Nationalism was one of the values instilled in Akhtar from his early age. He recalled the tricolour being hoisted at their home. It was later folded and kept in the topmost section of a shelf with due respect.
“When today I see people walking away when
national anthem is played, it hurts me, ” he said.
Gender equality was another value that both of them grew up with as kids, but when reality hit them during teenage years, it astonished them, “Gender equality was an absolute given at my house. All the women --- Shaukat Kaifi (noted theatre and film actress and wife of poet Kaifi Azmi) and Sultana Jafri (wife of noted Urdu writer Ali Sardar Jafri) --- were working. When my mom wasn’t around my father combed my hair and sent us to school.
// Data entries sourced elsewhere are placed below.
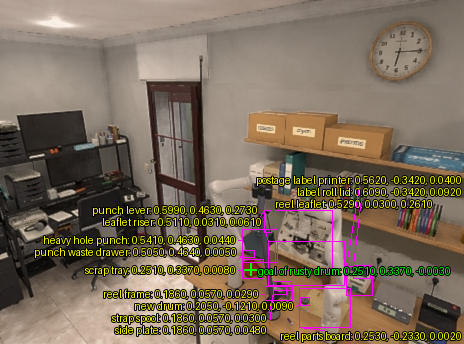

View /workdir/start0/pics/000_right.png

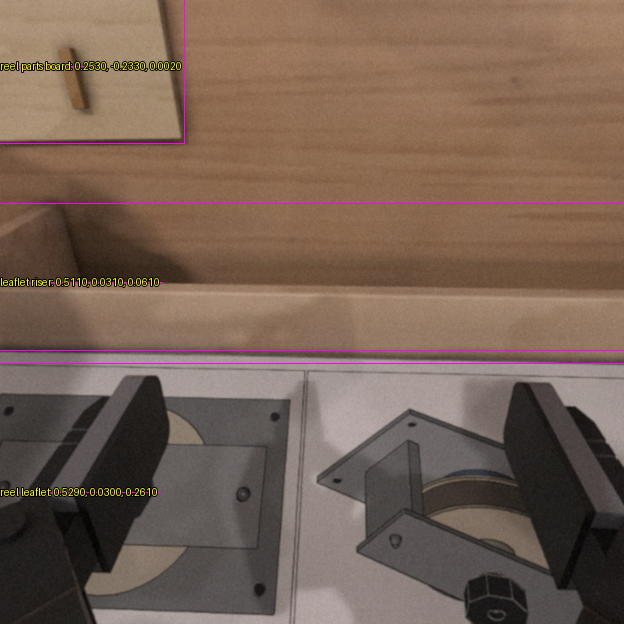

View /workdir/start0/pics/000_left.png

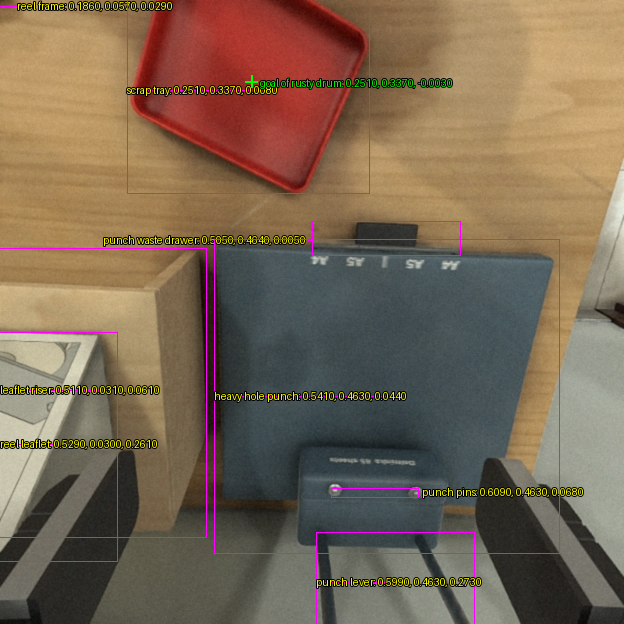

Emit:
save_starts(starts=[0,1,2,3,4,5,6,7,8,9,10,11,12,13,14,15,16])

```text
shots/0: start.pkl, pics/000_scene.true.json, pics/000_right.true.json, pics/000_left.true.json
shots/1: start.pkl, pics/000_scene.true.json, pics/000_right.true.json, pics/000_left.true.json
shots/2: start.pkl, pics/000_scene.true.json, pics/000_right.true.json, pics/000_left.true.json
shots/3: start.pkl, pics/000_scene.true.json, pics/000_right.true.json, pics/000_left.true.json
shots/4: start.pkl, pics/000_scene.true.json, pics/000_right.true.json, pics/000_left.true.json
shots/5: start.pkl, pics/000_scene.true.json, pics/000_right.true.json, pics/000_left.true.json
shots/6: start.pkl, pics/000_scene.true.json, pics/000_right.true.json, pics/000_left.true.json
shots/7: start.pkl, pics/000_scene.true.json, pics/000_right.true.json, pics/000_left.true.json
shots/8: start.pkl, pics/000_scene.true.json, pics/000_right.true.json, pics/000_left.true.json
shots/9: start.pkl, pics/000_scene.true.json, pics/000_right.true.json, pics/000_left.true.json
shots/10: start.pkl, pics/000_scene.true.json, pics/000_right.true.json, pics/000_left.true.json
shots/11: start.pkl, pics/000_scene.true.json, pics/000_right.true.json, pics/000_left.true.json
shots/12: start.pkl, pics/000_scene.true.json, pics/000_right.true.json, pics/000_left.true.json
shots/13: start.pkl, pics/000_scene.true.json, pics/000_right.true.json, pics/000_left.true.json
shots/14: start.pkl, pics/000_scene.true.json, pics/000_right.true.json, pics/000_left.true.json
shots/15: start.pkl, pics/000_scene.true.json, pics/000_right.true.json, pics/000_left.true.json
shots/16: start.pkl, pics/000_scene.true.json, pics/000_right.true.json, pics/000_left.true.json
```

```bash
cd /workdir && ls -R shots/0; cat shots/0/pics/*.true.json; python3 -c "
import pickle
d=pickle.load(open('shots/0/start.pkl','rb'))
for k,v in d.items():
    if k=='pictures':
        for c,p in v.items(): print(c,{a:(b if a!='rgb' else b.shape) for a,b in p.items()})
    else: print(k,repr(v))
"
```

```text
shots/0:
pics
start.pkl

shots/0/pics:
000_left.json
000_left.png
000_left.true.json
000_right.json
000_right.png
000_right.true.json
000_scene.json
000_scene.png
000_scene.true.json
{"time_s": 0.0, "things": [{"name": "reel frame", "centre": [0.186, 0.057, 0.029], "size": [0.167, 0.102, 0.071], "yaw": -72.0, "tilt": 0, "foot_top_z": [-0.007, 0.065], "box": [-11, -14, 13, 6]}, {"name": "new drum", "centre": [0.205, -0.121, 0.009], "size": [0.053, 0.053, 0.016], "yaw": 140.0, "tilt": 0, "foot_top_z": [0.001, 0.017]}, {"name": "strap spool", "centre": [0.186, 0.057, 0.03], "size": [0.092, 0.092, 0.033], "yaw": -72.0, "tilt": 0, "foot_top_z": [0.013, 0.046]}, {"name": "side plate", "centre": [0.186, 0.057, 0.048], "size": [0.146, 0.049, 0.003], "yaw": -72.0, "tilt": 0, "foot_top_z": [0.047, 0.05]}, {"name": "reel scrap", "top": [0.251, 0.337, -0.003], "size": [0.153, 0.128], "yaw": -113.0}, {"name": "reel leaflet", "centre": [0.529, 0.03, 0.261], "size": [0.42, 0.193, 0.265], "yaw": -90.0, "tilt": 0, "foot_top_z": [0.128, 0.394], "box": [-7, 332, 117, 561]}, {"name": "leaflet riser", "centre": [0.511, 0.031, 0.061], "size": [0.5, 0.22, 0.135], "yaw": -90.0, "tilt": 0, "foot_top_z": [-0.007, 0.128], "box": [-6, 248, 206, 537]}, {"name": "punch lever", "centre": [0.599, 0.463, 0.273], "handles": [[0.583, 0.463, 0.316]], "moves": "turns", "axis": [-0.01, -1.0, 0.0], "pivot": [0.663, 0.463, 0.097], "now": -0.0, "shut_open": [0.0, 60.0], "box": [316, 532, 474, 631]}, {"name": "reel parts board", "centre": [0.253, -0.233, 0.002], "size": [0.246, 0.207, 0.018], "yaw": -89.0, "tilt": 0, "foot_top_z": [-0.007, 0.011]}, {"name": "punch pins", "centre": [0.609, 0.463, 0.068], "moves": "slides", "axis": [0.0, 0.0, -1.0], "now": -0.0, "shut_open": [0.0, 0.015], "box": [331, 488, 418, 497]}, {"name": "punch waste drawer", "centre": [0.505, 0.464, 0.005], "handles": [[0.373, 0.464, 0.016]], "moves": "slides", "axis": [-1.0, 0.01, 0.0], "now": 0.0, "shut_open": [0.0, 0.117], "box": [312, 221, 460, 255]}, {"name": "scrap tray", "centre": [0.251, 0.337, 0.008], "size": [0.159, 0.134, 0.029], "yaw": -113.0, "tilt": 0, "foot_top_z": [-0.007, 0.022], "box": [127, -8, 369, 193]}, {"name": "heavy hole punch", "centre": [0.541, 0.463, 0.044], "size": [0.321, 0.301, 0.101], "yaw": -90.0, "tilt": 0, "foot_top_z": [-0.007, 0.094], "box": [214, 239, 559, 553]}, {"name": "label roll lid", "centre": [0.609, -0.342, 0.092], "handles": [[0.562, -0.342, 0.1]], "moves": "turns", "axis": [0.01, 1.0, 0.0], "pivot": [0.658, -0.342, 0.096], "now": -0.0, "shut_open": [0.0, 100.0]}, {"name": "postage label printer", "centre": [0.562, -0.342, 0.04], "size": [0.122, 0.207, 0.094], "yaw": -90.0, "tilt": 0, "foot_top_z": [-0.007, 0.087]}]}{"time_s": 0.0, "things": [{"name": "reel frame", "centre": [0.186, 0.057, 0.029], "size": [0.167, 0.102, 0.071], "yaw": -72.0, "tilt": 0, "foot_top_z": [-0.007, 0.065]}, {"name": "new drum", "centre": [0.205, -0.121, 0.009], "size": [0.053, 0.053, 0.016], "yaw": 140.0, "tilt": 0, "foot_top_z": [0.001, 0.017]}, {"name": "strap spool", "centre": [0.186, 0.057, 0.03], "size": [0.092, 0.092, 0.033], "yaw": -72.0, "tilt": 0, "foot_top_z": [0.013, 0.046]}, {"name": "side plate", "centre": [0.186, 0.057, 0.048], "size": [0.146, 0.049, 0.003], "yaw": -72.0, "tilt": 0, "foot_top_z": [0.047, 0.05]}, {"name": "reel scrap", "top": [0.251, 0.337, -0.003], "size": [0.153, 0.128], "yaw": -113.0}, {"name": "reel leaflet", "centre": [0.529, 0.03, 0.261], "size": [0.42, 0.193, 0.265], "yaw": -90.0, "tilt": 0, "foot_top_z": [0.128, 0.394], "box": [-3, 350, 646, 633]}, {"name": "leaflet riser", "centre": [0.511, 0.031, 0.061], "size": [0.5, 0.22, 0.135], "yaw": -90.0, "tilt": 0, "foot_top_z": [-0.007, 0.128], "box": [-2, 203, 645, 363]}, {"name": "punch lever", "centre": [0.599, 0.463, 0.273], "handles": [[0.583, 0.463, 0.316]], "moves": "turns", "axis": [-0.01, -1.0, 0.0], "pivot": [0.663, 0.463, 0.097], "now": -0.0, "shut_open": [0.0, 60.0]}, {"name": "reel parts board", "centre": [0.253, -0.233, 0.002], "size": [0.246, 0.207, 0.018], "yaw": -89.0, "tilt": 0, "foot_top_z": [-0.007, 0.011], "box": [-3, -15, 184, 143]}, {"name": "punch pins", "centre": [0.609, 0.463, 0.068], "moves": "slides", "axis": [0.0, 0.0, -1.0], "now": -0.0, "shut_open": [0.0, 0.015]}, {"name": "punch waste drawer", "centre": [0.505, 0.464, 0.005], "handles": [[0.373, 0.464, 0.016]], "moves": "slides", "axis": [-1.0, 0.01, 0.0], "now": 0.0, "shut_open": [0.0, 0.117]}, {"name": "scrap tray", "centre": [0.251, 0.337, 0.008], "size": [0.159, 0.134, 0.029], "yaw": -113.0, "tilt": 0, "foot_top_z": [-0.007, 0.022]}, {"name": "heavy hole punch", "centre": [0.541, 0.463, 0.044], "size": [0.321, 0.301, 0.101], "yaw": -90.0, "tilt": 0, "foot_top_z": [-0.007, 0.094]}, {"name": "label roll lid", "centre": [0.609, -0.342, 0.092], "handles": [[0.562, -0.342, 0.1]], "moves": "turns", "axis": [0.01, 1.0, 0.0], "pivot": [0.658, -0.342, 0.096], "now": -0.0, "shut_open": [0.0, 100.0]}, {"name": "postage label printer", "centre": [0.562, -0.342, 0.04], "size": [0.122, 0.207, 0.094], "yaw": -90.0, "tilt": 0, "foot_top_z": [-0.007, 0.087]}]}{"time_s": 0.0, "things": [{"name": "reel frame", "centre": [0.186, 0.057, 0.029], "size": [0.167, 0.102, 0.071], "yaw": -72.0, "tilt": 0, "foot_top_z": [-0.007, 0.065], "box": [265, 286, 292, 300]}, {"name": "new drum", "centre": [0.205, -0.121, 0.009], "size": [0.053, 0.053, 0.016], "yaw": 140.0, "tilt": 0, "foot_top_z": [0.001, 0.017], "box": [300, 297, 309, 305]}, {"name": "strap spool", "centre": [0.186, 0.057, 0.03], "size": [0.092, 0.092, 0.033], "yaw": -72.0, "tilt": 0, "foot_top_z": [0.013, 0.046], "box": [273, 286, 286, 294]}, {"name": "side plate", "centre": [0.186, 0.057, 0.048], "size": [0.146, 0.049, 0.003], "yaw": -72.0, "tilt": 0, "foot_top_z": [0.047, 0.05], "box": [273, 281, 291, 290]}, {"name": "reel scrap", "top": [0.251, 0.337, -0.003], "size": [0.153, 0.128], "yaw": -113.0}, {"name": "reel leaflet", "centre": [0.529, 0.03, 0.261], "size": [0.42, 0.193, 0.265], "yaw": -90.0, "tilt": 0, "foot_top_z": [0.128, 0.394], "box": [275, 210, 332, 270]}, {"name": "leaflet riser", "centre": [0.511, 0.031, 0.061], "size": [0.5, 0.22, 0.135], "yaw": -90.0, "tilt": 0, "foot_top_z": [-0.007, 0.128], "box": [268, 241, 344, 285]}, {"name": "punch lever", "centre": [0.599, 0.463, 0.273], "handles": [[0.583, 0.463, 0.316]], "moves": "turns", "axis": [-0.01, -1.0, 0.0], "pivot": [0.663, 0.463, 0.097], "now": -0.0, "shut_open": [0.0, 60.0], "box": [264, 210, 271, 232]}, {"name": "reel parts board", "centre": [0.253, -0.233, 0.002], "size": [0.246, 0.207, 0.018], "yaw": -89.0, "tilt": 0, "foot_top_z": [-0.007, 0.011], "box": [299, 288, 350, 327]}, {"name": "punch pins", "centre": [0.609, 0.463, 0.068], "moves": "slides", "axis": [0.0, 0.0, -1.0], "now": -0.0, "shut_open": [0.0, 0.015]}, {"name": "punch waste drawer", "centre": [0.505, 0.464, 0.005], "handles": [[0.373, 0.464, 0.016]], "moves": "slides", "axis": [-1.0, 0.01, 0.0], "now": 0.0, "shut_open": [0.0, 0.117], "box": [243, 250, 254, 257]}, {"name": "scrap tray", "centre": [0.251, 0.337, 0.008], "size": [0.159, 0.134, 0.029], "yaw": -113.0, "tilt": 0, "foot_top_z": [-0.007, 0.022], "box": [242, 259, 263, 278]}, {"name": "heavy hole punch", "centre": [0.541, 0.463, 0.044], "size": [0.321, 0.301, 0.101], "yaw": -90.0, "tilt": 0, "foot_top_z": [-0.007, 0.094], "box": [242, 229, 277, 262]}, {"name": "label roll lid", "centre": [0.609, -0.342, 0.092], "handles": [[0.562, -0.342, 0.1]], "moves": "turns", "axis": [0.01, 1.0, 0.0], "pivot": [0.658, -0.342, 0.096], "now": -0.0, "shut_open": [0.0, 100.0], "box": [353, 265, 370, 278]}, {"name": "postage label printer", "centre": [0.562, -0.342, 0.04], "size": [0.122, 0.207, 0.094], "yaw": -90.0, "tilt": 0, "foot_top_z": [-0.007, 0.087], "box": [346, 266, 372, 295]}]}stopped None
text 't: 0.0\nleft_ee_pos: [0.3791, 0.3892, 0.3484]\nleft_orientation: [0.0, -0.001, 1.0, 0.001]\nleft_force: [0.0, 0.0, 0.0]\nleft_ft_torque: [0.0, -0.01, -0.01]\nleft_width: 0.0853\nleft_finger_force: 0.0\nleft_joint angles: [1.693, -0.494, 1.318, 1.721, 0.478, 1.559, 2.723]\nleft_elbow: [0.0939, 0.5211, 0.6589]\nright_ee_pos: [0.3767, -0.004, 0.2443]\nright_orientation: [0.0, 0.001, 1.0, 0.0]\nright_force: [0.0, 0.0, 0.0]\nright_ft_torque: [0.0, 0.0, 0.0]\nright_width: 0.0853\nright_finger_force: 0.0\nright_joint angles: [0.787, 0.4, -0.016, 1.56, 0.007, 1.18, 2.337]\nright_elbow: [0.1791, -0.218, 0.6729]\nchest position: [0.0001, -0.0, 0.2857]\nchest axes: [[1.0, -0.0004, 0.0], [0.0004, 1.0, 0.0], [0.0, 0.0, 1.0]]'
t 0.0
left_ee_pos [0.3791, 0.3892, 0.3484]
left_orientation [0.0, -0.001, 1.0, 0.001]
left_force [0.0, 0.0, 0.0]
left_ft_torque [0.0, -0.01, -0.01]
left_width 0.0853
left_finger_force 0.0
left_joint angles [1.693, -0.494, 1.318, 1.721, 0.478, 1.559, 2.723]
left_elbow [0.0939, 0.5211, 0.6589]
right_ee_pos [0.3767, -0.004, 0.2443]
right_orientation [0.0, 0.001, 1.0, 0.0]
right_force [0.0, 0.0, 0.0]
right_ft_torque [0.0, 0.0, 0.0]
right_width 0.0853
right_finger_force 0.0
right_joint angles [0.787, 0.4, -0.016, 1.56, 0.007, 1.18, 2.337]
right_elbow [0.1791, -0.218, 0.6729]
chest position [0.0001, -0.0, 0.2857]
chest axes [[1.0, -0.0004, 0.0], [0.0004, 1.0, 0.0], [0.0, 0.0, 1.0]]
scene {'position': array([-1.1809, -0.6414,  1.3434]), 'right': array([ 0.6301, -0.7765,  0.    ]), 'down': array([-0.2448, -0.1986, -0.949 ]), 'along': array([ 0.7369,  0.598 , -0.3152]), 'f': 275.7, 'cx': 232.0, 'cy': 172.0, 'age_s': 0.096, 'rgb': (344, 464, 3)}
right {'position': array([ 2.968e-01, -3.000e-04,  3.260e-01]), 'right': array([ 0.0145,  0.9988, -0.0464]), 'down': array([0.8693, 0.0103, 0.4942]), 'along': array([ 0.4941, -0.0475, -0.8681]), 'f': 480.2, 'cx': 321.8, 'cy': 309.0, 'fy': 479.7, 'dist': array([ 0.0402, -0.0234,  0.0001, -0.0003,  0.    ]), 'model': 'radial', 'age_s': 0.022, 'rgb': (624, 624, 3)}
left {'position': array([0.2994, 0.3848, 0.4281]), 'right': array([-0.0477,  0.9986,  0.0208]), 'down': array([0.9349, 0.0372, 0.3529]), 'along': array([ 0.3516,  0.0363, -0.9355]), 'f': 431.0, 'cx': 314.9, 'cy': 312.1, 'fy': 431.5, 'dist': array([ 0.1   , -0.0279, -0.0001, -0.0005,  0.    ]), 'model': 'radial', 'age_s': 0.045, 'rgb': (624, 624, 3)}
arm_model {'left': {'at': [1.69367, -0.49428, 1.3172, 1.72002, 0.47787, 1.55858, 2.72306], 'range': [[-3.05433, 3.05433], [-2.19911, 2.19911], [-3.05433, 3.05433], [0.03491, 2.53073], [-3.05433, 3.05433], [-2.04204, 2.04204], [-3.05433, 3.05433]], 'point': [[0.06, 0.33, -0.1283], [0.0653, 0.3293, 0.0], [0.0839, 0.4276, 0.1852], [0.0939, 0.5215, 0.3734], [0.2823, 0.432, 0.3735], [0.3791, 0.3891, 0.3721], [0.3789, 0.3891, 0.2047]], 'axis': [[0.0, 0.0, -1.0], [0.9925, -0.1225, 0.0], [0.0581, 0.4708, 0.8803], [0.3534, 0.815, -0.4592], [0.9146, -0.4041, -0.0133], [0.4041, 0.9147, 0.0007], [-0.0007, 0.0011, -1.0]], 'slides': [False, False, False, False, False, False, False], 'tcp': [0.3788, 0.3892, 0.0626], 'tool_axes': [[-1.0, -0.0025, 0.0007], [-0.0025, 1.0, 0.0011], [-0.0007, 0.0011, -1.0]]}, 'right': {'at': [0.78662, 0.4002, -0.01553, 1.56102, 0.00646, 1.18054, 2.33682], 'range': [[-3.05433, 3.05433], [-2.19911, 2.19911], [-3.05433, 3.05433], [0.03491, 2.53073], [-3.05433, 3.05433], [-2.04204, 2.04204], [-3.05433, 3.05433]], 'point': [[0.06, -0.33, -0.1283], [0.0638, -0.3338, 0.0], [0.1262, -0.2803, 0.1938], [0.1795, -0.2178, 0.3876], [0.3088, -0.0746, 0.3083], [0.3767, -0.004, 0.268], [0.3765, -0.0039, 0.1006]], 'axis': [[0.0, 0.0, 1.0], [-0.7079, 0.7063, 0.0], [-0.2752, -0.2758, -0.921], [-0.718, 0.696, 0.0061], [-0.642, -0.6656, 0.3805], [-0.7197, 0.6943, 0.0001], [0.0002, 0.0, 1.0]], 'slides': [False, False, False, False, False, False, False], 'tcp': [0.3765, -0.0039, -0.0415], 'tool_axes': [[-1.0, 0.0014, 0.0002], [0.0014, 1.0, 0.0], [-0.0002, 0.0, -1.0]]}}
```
I was 19 when I realised that what I take for granted as equality of gender was actually an exception rather than the rule and it came as a huge surprise to me.”
Akhtar too added, “My mother and aunts were all working women. The knowledge of inequality came late in my life. I was 18 or 19 years old when I came across an incident of domestic violence. I was blissfully unaware of it.”
The couple also spoke about the importance and strength of pluralism.
“We celebrated everything, Holi, Diwali, Eid. In the commune that we lived, beside us lived the family of Marathi actor and comedian Sudhir Joshi. His mother was conservative and orthodox and did not want us to touch her kitchen commodities. I would intentionally touch her things and she would get angry but the very next moment she would come and hug us. But today, something like that could spark a communal riot,” she said.
On a lighter note, Azmi said that though they shared a lot of similar things, they could never tolerate each other’s choice of movies and hence needed two TV sets at home. “That is the secret of a successful marriage: ‘Ek biwi aur do TV’,” Akhtar quipped.